Author Contributions Statements using CRediT are provided in Supplemental Table 1.

Statements of potential conflicts: Robert M. Bilder has received consulting fees and/or honoraria over the last 12 months from Atai Life Sciences, the Institute of Digital Media and Child Development, and VeraSci. Dustin Wahlstrom and Louis Charles Vannier are salaried employees of Pearson Clinical Assessment, which publishes the WAIS-IV, WMS-IV, CVLT-3, and D-KEFS.

1

We use the term “instrument” here to identify each of the major sets of test measures (WAIS-IV, WMS-IV, CVLT3, D-KEFS) that were analyzed.

2

We refer to “test-specific” rather than “method” effects because original work used the term “method effects” specifically in the context of multi-trait multi-method theory by Campbell, D. T., & Fiske, D. W. (1959).

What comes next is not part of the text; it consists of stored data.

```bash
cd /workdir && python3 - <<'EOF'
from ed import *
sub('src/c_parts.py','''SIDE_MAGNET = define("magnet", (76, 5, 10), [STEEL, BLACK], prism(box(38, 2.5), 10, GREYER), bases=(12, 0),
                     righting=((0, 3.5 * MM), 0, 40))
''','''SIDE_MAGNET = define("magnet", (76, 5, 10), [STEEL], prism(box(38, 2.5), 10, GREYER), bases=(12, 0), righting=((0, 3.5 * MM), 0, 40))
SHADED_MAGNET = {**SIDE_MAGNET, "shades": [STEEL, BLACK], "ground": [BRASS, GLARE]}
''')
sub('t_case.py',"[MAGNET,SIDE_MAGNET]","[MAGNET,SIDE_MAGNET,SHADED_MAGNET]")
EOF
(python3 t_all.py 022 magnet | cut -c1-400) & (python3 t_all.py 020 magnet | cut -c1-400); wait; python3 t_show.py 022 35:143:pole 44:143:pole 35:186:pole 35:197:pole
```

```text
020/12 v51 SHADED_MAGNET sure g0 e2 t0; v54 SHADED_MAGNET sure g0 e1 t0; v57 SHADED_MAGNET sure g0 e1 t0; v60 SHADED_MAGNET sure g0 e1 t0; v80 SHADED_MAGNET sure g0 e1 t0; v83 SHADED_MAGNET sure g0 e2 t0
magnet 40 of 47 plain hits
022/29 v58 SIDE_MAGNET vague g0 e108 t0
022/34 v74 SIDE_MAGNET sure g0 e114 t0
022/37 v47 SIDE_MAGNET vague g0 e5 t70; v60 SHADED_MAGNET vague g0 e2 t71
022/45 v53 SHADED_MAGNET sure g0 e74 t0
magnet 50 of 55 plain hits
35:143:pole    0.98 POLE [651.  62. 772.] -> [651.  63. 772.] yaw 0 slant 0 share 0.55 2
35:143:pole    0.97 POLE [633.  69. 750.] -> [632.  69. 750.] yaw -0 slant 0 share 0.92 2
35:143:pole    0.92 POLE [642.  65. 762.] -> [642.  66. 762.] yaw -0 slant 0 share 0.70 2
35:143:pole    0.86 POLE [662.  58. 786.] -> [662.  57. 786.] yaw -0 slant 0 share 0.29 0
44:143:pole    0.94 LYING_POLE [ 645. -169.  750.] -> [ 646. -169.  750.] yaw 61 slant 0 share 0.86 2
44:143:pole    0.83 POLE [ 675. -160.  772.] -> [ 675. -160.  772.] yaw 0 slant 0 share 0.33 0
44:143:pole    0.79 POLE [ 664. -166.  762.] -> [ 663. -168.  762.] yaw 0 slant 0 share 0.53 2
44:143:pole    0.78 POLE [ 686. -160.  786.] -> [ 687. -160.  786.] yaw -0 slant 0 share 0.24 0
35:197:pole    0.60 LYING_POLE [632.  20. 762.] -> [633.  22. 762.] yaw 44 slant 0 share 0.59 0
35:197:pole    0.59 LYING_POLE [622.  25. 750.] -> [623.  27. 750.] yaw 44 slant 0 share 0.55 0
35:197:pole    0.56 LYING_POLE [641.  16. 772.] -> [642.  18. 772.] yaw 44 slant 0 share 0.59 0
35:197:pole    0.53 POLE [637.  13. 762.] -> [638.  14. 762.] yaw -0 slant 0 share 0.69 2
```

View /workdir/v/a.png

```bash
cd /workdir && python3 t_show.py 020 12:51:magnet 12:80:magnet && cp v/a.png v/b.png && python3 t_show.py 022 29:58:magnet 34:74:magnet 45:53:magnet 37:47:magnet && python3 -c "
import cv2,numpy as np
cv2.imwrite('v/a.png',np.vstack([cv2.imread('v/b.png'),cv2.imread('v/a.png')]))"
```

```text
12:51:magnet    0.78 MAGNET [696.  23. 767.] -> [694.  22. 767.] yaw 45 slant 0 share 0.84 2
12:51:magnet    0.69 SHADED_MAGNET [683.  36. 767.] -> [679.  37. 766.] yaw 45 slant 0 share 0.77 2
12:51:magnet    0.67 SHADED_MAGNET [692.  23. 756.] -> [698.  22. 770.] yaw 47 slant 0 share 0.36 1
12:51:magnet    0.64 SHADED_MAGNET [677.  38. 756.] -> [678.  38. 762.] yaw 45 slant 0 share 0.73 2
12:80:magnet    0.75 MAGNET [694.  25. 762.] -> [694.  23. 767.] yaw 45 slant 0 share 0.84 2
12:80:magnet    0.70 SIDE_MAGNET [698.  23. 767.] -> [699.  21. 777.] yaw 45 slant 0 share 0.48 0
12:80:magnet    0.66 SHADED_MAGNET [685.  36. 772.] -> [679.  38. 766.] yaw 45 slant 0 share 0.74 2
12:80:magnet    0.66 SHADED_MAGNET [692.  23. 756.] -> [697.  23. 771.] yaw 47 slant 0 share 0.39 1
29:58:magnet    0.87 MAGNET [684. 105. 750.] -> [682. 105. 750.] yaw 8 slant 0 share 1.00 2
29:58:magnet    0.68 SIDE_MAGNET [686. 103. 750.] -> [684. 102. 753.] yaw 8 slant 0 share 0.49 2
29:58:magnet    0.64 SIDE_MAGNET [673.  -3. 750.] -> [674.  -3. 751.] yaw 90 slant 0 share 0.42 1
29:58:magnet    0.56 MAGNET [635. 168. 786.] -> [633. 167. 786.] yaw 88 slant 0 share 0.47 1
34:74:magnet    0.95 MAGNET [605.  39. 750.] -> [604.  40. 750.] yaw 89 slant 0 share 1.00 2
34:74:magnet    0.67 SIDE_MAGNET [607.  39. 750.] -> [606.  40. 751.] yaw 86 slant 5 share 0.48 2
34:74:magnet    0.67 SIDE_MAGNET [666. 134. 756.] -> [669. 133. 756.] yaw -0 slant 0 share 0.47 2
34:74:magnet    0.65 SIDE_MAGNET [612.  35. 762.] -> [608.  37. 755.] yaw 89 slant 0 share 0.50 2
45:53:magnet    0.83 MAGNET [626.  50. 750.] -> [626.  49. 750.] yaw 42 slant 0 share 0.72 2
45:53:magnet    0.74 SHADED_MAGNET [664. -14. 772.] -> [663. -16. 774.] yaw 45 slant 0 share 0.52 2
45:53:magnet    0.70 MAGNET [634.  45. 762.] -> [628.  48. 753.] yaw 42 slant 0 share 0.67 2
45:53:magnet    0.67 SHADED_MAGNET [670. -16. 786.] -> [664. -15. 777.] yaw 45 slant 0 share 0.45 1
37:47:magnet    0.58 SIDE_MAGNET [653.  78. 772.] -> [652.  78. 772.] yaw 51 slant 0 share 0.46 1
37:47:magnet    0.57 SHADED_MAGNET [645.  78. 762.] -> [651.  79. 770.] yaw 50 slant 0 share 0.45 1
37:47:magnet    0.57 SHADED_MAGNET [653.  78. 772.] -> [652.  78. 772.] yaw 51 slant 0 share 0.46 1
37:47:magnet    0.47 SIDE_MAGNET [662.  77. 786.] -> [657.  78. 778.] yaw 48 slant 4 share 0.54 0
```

Convergent and discriminant validation by the multitrait-multimethod matrix. Psychol Bull, 56(2), 81–105., in which the variation among methods was more marked than typically seen in neuropsychological test batteries. The term “test-specific” here more precisely indicates that the shared variance among indicators is likely due to features of the test that are directly shared across its different measures (e.g., different scores on WMS-IV Logical Memory are all based on learning about the same passage, and different scores on the CVLT3 are all based on learning about the same list of words). There may be additional effects of test format (e.g., using free recall versus recognition probes) that lead to shared variance. The term “method effect” thus implies a clear distinction between the methods used to obtain scores and the constructs measured by those scores when this distinction is truly blurry.